BalasHapusNur wahyu Astuti
BalasHapusKegagalan awal dari kesuksesan
Di mana ada penyesalan,disitulah ada perubahan!
BalasHapusBelajar ikhlas,bukan berarti lemah,tapi lebih kepada belajar lebih dewasa mengendalikan ego dan amarah.
BalasHapus
BalasHapusJangan menyerah lakukan hal baik yang kamu bisa tanpa melihat omongan orang lain
Wanda Yuanita (XII MIPA 2)
BalasHapusBelajarlah dari hari ini agar bisa menjadi lebih baik di hari esok.
"sukses tampaknya terkait dengan tindakan. orang sukses terus bergerak. mereka membuat kesalahan, tetapi mereka tidak berhenti"
BalasHapus-rinas tiawati (xii mipa 2)
Komentar ini telah dihapus oleh pengarang.
BalasHapusKau dilahirkan untuk menjadi nyata,bukan sempurna.
BalasHapusJangan berhenti ketika lelah. Berhentilah ketika selesai.
BalasHapusTetap semangat, pasrahkan saja pada Allah
BalasHapusCica Nofita (XII MIPA 2)
Ayika Nur Zamania Pasha (XII MIPA 2)
BalasHapusGagal itu urusan nanti yang terpenting kita terus berusaha mencoba dan mencoba
bukan gagal yang bikin kita takut tapi takut yang bikin kita gagal
BalasHapusNaeli Ma'rifah (XII MIPA 2)
Jangan takut untuk berkarya, kemampuan seseorang tidak dapat diketahui jika hanya diam saja.
BalasHapusJangan berharap kepada manusia karena itu adalah seni patah hati yang disengaja
BalasHapusAnisa bela (XII MIPA 1)
Anisa Bela (XII MIPA 2)
Hapus
BalasHapusJangan menyerah walau sudah kalah.

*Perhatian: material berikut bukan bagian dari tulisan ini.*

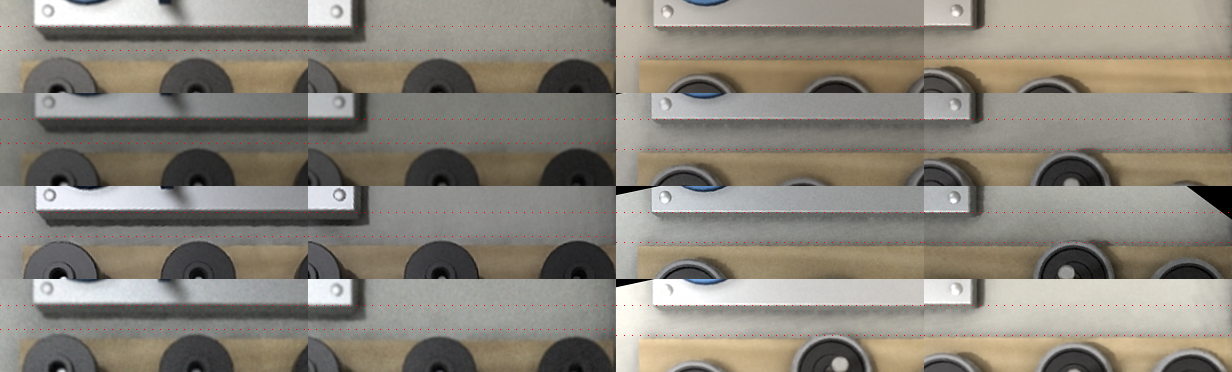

Tidak ada seorang pun yang sukses tanpa melalui proses. Kamu akan berhasil pada zona waktumu sendiri, begitu pula mereka.
BalasHapus
BalasHapusJangan biarkan kritik mematahkan semangat. Justru dengan kritik, kita bisa selalu belajar dan siap menghadapi masalah.